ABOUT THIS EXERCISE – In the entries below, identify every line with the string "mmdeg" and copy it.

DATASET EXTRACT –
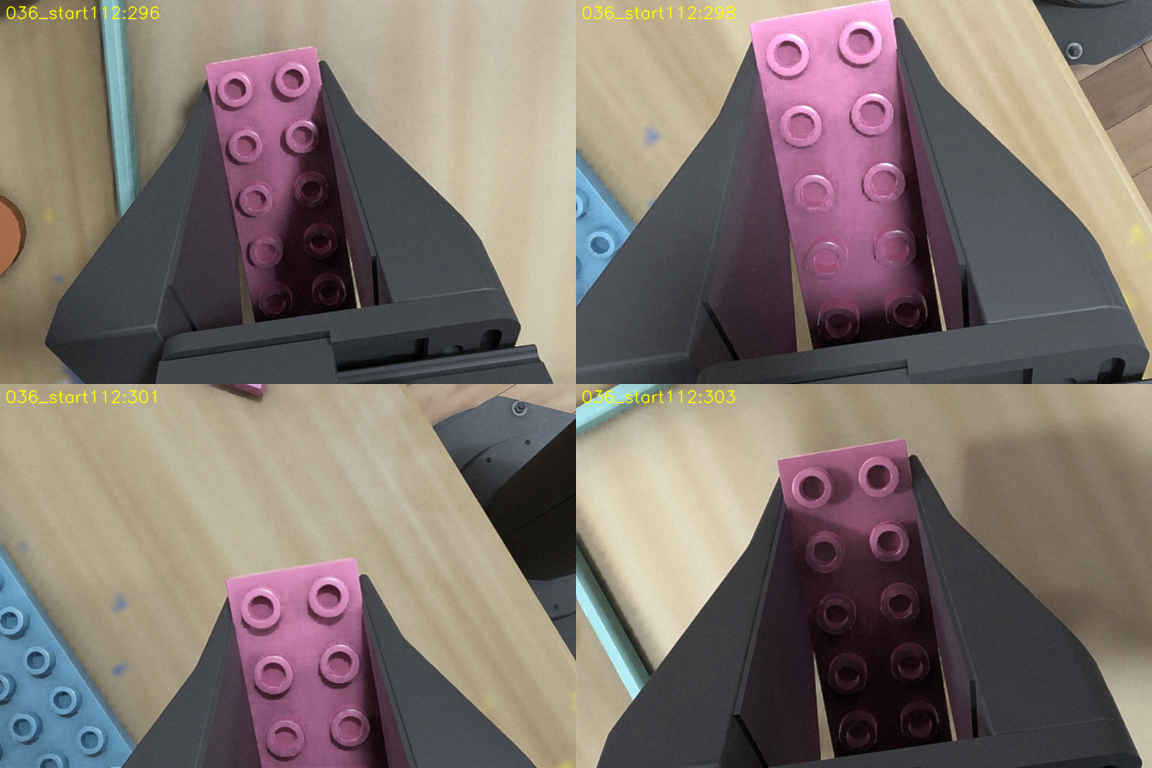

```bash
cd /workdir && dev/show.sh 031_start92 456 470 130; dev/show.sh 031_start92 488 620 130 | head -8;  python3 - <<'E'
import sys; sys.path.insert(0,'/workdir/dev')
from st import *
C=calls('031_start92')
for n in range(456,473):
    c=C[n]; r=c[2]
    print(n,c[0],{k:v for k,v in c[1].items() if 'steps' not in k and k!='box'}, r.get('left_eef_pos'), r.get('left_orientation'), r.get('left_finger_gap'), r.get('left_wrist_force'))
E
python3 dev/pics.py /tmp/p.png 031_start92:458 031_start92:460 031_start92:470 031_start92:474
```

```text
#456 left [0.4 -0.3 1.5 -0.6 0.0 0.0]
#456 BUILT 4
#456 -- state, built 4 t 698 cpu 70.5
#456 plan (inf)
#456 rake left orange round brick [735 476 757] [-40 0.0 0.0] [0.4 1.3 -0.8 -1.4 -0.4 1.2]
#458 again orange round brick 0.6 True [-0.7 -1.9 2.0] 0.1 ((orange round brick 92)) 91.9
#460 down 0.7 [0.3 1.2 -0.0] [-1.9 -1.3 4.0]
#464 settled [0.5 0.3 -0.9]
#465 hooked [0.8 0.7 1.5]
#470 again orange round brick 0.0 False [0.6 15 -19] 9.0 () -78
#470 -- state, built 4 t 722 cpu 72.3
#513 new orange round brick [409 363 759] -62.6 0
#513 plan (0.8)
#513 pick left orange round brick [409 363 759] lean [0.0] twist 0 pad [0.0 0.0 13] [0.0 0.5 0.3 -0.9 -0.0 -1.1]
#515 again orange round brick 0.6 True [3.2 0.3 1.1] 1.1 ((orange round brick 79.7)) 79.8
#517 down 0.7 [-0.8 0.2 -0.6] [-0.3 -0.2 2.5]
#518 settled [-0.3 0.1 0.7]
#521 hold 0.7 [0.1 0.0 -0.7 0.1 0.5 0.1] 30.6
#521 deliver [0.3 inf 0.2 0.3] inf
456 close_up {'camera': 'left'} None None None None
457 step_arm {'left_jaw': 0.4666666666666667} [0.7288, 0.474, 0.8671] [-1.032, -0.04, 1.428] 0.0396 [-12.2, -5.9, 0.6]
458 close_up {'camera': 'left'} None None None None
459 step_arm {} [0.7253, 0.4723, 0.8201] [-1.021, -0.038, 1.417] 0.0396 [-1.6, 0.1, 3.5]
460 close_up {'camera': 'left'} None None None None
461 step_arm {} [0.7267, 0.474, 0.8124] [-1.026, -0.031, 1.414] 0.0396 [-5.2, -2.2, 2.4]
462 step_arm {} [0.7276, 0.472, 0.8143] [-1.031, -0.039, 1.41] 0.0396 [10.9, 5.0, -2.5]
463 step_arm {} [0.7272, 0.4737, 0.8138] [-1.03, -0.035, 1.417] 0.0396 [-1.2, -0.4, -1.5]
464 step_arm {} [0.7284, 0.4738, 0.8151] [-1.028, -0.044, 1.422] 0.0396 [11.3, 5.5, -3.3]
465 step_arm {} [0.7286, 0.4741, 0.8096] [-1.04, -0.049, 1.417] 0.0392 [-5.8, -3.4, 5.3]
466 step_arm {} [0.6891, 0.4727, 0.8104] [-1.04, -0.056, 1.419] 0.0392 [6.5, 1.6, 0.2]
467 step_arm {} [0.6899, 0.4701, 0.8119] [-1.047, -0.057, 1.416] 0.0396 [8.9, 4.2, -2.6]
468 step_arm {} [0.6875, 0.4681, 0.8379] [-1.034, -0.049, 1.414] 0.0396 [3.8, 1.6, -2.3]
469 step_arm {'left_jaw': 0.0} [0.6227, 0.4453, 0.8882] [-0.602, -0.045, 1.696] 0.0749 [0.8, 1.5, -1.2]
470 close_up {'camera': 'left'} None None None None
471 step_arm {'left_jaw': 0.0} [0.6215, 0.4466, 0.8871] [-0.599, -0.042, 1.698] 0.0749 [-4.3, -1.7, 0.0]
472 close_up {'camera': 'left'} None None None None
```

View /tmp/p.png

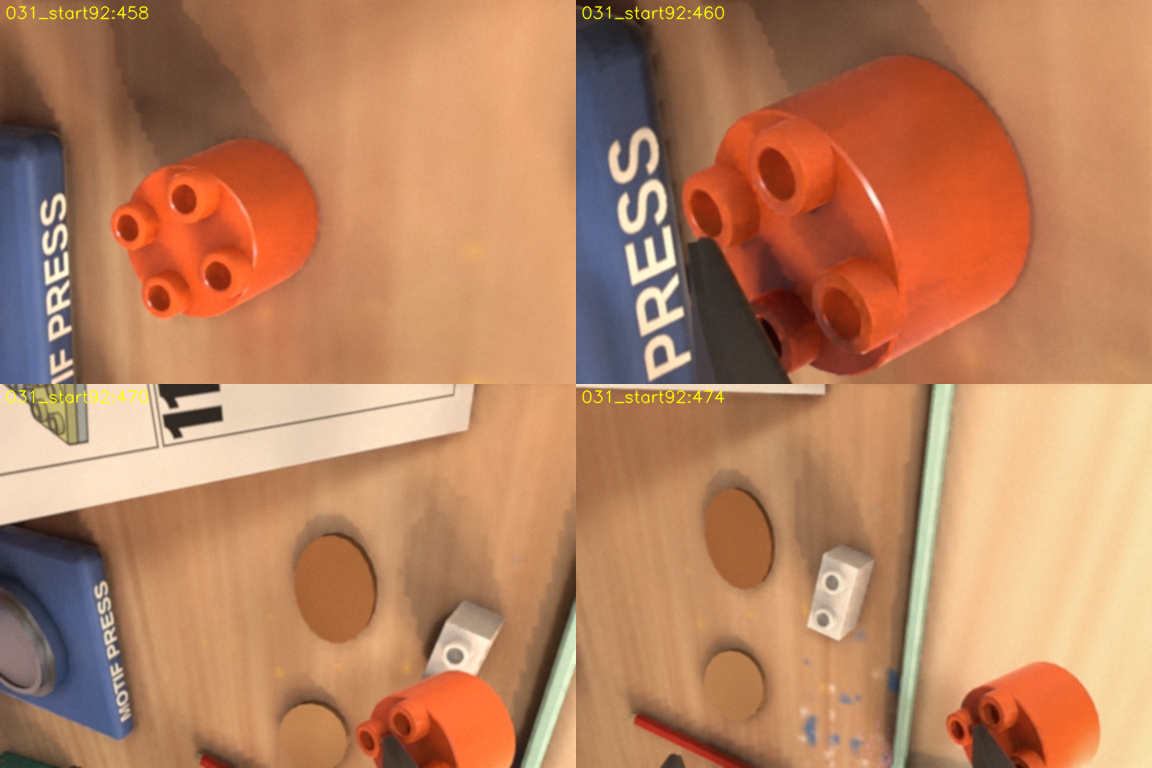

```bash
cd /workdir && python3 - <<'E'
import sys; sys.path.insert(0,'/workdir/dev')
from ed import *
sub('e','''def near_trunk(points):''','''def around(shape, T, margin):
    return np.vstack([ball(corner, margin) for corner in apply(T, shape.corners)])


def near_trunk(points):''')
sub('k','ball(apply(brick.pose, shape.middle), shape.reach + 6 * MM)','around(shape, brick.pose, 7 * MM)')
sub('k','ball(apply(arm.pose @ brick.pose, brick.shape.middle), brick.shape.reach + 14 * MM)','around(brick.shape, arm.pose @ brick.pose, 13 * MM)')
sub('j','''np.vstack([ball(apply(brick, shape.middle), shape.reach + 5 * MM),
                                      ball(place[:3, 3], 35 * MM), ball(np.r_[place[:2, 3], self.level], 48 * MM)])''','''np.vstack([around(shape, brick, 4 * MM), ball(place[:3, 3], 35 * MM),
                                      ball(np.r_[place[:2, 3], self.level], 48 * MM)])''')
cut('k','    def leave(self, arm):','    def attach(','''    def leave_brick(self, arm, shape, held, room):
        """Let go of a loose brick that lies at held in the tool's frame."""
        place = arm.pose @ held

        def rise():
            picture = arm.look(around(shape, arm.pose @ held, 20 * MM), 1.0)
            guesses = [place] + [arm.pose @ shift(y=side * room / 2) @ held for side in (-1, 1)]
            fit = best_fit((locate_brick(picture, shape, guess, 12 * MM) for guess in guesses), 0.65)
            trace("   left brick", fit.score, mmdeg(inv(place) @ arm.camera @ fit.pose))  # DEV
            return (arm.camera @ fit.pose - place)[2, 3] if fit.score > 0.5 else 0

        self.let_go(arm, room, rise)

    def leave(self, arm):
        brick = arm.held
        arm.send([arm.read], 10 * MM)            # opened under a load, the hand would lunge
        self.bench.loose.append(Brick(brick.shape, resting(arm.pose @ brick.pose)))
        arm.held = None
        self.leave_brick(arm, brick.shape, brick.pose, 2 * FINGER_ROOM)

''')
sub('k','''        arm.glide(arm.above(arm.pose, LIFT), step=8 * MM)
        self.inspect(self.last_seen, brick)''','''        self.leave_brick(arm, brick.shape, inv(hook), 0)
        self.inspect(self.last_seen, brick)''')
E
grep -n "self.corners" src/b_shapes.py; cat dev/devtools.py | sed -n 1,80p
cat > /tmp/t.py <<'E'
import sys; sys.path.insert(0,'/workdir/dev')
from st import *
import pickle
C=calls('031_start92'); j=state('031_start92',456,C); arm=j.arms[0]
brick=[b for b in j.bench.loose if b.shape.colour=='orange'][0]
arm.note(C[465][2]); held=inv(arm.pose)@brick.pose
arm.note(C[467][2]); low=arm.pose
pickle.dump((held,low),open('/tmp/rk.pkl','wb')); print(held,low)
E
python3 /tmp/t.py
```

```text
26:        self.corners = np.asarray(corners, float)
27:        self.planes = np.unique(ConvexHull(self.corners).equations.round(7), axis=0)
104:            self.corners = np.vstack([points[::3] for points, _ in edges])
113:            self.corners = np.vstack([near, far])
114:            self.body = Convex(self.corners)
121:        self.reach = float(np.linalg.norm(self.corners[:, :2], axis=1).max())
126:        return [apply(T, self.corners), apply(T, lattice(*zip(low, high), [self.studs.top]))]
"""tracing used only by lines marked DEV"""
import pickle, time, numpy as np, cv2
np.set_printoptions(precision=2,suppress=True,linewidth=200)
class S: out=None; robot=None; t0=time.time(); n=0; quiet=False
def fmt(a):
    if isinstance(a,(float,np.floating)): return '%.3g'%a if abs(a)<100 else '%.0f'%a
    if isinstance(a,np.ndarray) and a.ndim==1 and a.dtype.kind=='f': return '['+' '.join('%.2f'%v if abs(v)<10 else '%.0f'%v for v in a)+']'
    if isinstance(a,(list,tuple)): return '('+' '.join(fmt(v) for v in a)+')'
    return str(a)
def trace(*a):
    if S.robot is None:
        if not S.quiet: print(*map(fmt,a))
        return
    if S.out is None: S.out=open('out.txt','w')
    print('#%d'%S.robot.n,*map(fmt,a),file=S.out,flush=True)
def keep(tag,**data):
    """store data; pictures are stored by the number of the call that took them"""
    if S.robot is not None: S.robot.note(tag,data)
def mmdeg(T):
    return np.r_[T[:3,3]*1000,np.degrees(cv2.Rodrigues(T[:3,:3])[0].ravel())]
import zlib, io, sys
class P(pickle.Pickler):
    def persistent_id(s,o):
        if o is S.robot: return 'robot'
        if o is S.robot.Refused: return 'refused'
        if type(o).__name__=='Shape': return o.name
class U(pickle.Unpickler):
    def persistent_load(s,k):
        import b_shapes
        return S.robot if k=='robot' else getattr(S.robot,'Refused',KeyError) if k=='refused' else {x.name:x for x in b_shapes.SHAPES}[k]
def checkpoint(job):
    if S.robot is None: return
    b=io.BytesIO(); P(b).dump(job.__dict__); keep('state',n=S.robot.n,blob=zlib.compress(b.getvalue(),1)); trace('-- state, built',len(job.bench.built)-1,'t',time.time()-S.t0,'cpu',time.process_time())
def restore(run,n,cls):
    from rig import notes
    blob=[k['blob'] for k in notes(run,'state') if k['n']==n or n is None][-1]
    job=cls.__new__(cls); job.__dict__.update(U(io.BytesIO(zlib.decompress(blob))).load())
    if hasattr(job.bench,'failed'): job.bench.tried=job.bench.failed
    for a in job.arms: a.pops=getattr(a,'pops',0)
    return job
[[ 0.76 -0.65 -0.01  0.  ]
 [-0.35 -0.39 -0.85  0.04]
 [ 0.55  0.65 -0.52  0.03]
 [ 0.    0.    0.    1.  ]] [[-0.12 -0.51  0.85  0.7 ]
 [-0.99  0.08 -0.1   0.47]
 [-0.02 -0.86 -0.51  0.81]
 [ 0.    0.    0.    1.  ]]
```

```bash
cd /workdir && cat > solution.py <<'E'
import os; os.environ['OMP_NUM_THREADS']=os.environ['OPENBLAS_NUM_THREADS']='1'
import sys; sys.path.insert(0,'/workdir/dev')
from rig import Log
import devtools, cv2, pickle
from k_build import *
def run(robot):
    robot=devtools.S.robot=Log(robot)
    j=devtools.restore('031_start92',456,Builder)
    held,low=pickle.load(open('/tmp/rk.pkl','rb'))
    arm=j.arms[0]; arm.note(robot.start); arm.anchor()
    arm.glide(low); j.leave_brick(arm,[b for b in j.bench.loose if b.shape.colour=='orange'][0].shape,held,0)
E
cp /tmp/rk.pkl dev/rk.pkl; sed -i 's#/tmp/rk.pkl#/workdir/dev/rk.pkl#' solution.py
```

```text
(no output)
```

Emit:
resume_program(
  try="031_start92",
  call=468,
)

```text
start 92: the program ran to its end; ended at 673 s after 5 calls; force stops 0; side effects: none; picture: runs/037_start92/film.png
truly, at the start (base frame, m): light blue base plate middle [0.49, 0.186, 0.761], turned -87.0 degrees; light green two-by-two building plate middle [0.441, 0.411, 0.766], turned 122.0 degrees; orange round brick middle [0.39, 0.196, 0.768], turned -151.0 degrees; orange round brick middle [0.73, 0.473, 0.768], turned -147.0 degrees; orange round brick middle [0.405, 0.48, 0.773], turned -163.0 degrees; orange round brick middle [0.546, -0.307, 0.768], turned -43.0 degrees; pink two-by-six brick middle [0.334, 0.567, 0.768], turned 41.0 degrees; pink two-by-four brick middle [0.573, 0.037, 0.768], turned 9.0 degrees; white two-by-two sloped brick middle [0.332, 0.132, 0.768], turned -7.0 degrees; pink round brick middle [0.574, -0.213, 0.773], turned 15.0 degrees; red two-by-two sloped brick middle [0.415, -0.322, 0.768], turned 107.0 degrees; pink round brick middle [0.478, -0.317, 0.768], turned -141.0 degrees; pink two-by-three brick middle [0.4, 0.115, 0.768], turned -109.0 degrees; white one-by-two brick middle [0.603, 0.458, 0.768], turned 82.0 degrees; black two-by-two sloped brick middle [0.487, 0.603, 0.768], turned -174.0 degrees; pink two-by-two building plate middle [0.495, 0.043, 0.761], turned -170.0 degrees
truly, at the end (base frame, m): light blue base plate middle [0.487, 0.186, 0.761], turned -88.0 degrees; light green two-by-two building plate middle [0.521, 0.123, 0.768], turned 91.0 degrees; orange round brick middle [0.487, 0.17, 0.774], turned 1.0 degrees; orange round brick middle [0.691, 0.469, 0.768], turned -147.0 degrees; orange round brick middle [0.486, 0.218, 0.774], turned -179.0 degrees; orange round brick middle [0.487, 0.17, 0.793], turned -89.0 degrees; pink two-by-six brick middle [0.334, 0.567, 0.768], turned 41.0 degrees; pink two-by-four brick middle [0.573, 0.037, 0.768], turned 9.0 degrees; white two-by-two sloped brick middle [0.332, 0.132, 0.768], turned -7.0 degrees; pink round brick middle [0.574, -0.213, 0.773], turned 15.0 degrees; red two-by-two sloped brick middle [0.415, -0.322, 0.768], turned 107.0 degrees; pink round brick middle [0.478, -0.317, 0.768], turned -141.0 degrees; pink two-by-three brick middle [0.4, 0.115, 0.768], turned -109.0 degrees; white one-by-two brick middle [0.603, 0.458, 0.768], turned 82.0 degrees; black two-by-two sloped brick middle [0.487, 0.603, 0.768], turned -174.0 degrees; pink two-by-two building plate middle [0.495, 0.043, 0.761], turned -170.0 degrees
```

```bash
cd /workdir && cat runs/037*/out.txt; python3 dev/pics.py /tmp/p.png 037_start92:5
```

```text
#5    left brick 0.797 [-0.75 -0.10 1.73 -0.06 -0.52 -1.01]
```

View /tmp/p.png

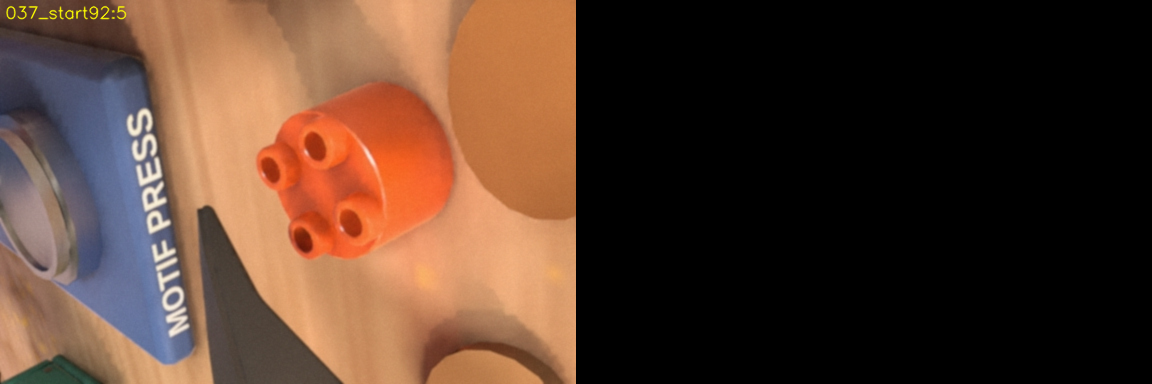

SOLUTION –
            trace("   left brick", fit.score, mmdeg(inv(place) @ arm.camera @ fit.pose))  # DEV
def mmdeg(T):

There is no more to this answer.